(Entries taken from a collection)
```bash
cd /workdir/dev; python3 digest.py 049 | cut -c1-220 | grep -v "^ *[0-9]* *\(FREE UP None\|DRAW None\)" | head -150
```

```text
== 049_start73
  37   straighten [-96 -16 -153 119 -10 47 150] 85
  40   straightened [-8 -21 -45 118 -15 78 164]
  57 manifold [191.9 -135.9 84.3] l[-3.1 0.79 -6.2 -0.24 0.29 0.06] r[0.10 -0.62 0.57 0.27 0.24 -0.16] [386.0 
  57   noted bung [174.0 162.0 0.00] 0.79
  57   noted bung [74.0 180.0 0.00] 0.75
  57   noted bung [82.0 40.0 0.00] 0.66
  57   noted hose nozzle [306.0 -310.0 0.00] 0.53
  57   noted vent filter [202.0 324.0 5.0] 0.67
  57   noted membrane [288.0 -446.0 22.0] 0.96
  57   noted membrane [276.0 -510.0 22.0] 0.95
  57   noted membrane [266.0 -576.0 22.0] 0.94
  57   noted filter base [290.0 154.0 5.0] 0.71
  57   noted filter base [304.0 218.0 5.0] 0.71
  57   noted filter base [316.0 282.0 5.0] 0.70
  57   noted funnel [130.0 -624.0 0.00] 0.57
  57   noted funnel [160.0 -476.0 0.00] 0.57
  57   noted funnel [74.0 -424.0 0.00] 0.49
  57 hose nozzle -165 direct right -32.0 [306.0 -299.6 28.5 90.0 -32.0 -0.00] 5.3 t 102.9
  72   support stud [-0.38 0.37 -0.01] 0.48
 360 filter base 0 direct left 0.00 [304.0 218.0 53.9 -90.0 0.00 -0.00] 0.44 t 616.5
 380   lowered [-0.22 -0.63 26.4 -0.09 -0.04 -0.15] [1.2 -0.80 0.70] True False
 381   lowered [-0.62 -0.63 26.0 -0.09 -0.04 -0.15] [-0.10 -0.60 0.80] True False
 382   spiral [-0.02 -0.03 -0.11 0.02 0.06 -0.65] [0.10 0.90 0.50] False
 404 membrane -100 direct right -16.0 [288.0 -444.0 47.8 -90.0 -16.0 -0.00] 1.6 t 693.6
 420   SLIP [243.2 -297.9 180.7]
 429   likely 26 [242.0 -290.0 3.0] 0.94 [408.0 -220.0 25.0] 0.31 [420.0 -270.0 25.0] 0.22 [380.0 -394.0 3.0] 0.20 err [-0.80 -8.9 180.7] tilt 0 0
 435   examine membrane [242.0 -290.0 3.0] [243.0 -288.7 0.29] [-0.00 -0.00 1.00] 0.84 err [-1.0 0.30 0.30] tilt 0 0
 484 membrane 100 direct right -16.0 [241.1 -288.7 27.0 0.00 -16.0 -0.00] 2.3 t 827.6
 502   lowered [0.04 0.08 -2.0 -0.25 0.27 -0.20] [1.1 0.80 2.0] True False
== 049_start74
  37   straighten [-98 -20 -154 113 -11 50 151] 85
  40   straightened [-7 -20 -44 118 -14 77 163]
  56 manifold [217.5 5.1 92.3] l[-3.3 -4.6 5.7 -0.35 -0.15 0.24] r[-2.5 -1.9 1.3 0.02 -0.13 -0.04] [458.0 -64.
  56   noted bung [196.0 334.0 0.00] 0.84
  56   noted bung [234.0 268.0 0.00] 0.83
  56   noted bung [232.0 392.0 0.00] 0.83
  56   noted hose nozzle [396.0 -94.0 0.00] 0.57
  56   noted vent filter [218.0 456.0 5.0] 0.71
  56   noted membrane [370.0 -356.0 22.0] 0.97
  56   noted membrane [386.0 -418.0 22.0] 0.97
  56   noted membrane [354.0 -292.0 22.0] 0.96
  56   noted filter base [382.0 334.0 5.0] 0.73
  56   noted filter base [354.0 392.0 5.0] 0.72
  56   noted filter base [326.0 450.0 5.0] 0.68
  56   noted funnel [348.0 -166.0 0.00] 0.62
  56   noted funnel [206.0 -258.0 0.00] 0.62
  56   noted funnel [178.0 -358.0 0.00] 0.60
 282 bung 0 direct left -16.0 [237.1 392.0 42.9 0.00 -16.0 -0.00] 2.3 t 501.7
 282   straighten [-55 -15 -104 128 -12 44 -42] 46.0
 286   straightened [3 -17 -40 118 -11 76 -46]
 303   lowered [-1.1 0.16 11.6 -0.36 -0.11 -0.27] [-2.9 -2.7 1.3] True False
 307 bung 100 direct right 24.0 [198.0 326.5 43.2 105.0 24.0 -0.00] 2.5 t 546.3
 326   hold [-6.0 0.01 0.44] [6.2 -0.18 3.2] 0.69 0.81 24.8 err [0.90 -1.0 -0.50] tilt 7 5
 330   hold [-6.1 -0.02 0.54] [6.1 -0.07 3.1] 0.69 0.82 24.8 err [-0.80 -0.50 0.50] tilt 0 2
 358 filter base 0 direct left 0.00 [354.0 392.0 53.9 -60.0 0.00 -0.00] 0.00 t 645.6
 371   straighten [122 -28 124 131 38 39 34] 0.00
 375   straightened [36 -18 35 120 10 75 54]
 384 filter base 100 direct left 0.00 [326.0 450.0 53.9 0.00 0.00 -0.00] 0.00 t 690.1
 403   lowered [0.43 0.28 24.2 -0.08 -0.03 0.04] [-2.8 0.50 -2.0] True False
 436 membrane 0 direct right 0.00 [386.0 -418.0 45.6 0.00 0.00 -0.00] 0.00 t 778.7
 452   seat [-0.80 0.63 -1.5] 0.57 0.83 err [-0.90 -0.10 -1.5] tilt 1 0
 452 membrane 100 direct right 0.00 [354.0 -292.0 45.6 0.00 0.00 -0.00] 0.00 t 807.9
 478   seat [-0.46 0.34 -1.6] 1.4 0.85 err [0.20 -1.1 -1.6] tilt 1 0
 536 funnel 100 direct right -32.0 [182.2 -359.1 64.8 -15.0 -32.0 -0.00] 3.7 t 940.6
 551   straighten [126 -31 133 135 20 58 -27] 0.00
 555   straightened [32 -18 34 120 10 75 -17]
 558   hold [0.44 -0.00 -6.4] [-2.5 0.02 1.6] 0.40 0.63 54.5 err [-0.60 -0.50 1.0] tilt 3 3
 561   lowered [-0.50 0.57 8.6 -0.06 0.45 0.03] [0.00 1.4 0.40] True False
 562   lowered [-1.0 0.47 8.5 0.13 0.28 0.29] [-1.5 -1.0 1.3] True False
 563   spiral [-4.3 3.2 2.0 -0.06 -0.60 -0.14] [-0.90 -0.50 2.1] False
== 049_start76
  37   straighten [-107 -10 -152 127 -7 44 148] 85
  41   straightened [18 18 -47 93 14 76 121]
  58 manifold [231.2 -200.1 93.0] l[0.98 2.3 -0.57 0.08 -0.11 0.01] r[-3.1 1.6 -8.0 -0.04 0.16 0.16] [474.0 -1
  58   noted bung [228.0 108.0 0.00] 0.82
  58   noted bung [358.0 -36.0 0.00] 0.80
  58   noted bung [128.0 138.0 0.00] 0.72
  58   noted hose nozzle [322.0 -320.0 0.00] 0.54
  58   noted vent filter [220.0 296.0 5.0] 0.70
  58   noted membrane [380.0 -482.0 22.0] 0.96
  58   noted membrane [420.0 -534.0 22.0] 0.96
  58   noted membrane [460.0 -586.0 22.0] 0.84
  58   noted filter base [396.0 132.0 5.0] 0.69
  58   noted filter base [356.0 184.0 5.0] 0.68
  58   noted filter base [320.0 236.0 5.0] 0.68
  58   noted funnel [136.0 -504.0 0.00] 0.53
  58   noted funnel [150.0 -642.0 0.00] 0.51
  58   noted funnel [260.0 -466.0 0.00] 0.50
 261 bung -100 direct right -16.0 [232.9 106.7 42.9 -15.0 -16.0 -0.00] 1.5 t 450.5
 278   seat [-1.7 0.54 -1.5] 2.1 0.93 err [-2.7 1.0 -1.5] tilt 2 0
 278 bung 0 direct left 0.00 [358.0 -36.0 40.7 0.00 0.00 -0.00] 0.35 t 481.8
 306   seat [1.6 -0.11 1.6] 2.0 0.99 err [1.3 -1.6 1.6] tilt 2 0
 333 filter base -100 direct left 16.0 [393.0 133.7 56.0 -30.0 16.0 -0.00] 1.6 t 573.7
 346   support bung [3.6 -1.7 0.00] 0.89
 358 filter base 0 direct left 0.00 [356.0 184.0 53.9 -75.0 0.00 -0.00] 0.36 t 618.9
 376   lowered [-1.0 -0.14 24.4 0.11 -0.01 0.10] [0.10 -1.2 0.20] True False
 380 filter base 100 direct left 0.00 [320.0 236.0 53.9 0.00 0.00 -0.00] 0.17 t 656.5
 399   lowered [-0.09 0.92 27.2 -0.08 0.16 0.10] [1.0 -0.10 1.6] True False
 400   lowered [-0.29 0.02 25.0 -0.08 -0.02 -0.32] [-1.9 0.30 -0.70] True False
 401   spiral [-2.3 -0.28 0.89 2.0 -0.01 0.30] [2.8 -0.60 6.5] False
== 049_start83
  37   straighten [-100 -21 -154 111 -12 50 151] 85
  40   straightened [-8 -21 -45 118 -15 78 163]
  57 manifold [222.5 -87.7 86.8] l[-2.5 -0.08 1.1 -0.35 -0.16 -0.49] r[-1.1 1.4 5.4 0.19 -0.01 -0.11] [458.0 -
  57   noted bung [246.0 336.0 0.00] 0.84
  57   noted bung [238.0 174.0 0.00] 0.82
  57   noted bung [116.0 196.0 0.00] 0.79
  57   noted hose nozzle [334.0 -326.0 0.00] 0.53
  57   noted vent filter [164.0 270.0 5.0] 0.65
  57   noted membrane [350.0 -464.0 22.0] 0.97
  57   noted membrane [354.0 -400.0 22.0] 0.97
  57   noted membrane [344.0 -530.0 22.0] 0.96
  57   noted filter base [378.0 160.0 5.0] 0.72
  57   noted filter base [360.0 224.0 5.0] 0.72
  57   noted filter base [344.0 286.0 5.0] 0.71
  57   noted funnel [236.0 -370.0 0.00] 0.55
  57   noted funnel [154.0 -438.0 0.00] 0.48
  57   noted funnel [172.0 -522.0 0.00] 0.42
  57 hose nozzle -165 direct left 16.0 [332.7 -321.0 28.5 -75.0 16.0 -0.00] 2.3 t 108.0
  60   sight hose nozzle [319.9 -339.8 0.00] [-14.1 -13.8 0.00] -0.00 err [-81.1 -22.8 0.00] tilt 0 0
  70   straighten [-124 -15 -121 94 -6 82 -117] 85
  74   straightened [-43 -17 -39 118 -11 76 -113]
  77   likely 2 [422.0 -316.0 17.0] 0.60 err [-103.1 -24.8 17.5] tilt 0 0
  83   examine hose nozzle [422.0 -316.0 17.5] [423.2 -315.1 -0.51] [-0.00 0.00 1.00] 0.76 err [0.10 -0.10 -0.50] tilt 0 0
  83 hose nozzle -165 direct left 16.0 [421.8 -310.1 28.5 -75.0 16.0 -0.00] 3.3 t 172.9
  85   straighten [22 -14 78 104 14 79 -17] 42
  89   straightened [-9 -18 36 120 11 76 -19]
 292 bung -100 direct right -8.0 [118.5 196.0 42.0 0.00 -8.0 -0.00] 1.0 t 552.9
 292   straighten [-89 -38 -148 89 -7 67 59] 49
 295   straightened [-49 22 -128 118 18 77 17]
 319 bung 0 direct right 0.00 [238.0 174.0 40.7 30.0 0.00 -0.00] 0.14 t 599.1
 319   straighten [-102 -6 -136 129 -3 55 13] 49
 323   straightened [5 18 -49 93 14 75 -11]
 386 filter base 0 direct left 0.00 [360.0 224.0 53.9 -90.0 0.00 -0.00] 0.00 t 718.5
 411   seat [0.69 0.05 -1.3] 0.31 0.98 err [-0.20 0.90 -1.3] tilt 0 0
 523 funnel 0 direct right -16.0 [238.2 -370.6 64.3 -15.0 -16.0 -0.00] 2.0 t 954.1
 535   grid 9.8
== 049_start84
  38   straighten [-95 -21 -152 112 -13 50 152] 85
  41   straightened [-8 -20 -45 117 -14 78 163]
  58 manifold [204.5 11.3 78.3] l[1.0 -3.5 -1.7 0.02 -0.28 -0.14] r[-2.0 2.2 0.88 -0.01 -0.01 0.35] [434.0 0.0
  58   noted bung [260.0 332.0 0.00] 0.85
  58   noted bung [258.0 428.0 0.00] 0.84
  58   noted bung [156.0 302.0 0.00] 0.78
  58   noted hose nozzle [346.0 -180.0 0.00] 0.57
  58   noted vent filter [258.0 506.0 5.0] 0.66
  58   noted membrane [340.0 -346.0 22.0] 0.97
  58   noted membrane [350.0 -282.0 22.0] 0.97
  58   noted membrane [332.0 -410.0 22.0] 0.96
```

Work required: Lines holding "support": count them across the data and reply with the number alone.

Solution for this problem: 2